Virtual targets correspond to the atomic things which can be updated. Each virtual target can be assigned an updating action -- instance of the action class. The action class, in turn, contains a list of source targets, properties, and a name of bjam action block which should be executed.

We try hard to never create equal instances of the virtual-target class. Each code which creates virtual targets passes them though the virtual-target.register function, which detects if a target with the same name, sources, and properties was created. In that case, existing target is returned.

When all virtual targets are produced, they are "actualized". This means that the real file names are computed, and the commands that should be run are generated. This is done by the virtual-target.actualize method and the action.actualize methods. The first is conceptually simple, while the second need additional explanation. The commands in bjam are generated in two-stage process. First, a rule with the appropriate name (for example "gcc.compile") is called and is given the names of targets. The rule sets some variables, like "OPTIONS". After that, the command string is taken, and variable are substitutes, so use of OPTIONS inside the command string become the real compile options.

Boost.Build added a third stage to simplify things. It's now possible to automatically convert properties to appropriate assignments to variables. For example, <debug-symbols>on would add "-g" to the OPTIONS variable, without requiring to manually add this logic to gcc.compile. This functionality is part of the "toolset" module.

Note that the build/virtual-targets.jam file contains an UML diagram which might help.

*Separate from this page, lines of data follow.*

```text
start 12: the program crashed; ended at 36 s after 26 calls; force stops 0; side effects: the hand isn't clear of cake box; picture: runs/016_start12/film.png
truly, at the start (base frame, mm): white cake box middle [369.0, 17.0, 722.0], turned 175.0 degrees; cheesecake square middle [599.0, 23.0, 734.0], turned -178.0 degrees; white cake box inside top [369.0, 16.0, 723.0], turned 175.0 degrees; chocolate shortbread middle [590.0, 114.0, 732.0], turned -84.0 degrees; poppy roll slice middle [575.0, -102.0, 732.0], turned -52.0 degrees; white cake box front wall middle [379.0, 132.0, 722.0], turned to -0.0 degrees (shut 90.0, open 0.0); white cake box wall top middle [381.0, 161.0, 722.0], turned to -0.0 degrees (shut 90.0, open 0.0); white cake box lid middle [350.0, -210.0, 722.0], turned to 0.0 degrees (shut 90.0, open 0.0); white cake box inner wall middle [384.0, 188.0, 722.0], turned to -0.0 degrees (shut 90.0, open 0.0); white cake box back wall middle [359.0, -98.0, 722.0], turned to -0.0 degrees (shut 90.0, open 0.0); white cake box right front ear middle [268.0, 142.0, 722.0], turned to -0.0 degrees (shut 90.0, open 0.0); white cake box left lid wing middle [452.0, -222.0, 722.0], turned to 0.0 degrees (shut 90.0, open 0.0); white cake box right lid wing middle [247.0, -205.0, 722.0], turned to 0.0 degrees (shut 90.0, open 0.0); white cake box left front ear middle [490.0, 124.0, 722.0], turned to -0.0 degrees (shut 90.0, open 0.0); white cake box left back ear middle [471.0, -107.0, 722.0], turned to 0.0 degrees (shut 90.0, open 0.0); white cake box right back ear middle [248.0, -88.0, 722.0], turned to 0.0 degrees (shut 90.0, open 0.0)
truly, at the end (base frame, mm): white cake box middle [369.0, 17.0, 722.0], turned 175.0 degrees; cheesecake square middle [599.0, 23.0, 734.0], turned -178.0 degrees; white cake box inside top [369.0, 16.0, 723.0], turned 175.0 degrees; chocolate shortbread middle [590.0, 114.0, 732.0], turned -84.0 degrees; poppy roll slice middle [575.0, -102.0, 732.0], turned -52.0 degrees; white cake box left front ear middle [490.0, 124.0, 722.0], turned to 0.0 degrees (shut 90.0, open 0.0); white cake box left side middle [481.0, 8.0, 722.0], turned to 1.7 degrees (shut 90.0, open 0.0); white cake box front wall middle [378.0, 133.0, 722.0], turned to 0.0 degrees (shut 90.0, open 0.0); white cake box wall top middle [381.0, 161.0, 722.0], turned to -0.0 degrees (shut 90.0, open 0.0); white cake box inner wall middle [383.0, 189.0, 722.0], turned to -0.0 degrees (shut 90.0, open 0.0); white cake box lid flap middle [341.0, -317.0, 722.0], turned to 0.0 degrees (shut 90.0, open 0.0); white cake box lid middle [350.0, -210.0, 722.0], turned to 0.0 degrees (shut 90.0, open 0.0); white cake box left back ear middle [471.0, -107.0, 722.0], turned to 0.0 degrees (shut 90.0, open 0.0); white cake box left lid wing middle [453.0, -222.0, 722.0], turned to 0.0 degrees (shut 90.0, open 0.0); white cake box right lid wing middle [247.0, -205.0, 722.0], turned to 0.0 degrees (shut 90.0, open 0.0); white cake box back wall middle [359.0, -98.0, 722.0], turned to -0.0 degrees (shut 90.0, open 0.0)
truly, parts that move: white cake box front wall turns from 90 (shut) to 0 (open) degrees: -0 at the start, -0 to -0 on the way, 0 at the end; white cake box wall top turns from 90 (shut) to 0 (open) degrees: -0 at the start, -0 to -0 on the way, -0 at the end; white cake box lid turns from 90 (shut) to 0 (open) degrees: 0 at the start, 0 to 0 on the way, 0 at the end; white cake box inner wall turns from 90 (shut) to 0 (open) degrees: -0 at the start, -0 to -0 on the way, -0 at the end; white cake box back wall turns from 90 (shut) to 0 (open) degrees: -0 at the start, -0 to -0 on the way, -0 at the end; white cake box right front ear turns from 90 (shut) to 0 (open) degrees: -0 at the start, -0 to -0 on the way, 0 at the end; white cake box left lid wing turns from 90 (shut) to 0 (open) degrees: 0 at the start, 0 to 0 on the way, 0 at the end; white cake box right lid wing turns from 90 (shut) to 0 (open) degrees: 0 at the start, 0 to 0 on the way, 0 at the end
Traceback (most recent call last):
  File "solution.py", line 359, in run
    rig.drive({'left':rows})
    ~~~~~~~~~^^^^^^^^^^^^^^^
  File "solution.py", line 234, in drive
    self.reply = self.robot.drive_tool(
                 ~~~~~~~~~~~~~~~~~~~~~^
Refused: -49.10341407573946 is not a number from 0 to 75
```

Above, we noted that metatargets are built with a set of properties. That set is represented with the property-set class. An important point is that handling of property sets can get very expensive. For that reason, we make sure that for each set of (name, value) pairs only one property-set instance is created. The property-set uses extensive caching for all operation, so most work is avoided. The property-set.create is the factory function which should be used to create instances of the property-set class.